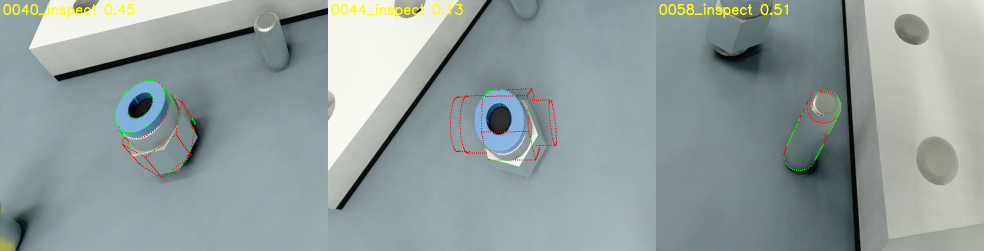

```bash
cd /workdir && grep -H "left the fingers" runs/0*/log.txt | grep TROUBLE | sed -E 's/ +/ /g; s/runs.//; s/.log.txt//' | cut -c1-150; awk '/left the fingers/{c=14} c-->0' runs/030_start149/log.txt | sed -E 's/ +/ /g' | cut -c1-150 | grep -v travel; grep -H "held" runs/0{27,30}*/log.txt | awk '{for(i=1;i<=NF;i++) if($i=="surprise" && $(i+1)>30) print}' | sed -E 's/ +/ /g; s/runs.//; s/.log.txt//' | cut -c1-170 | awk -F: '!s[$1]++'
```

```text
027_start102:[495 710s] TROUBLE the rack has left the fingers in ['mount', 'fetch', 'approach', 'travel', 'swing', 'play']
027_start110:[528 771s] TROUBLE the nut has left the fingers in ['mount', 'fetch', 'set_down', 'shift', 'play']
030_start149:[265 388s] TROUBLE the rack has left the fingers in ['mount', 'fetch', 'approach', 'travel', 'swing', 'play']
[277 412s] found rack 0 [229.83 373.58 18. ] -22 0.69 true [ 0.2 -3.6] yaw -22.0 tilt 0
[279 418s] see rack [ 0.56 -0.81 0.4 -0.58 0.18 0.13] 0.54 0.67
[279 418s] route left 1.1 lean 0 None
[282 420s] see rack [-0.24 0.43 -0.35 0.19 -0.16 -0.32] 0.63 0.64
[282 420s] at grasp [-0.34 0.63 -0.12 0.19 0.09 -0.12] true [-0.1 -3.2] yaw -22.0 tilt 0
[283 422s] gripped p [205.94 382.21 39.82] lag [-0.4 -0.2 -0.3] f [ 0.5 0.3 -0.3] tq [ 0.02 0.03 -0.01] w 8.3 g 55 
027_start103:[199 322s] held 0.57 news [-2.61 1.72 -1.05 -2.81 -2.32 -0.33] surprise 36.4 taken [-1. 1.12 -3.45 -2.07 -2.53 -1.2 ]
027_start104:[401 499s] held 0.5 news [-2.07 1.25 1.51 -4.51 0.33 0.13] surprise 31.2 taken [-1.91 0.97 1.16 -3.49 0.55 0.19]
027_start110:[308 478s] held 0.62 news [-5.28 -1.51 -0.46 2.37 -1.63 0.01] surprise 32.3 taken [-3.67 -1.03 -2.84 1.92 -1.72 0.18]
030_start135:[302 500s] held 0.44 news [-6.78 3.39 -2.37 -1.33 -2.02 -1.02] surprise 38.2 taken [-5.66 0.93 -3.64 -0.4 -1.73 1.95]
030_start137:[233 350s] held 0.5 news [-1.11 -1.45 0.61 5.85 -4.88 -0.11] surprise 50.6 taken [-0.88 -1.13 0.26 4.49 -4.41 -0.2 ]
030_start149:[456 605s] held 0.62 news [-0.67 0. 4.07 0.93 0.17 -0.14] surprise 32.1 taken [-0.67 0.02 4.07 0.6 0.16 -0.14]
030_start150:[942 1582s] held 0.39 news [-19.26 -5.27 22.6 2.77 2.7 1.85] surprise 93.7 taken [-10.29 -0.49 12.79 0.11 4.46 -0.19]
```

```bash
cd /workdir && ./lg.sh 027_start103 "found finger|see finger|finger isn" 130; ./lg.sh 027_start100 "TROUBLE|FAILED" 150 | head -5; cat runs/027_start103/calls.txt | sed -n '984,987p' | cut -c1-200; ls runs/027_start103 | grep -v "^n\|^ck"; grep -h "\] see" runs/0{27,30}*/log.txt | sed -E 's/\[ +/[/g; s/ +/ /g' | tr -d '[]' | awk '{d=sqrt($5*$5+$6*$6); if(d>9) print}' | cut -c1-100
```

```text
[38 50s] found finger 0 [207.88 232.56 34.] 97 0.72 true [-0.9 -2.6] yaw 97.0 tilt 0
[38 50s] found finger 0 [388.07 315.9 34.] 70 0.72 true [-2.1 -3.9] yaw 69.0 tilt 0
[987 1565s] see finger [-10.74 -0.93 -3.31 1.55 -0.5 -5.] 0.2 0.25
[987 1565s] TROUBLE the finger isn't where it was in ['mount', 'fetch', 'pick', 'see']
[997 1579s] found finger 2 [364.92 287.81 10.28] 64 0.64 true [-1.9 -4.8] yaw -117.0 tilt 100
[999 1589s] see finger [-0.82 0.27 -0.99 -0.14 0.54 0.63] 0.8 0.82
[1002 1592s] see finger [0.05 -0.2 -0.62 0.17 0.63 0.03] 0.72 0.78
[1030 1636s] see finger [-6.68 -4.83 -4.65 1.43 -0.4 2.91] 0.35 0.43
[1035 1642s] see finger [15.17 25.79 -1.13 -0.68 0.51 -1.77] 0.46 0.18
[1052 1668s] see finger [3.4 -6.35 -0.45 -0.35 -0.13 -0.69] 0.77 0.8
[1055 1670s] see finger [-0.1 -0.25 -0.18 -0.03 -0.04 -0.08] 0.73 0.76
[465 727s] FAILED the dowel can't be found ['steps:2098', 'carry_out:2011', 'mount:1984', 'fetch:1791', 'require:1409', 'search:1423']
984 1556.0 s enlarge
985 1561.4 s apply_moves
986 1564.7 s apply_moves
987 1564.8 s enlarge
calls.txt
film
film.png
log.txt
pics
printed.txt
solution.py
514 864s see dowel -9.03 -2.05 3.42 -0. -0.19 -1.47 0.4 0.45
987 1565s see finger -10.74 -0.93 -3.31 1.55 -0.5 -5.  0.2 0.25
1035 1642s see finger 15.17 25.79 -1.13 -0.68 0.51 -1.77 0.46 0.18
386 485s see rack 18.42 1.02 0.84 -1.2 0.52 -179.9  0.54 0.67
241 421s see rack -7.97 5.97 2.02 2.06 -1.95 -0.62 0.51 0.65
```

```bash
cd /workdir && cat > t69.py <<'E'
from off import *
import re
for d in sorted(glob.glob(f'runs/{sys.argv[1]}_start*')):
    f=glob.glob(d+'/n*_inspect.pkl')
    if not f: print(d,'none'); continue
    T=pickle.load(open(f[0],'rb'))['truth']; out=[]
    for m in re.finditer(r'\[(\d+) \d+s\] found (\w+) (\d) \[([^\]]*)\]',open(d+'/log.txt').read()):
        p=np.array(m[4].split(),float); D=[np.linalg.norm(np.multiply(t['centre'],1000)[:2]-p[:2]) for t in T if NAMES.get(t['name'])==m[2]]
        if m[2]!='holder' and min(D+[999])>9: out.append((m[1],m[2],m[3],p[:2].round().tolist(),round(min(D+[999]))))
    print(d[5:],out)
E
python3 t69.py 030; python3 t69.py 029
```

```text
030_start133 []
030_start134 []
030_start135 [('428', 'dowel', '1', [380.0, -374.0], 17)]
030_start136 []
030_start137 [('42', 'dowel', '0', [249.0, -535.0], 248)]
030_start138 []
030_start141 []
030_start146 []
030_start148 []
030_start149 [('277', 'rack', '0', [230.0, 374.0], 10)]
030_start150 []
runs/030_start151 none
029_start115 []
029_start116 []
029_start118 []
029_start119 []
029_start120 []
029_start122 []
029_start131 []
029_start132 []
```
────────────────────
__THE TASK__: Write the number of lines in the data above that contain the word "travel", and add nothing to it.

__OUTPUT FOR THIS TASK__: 3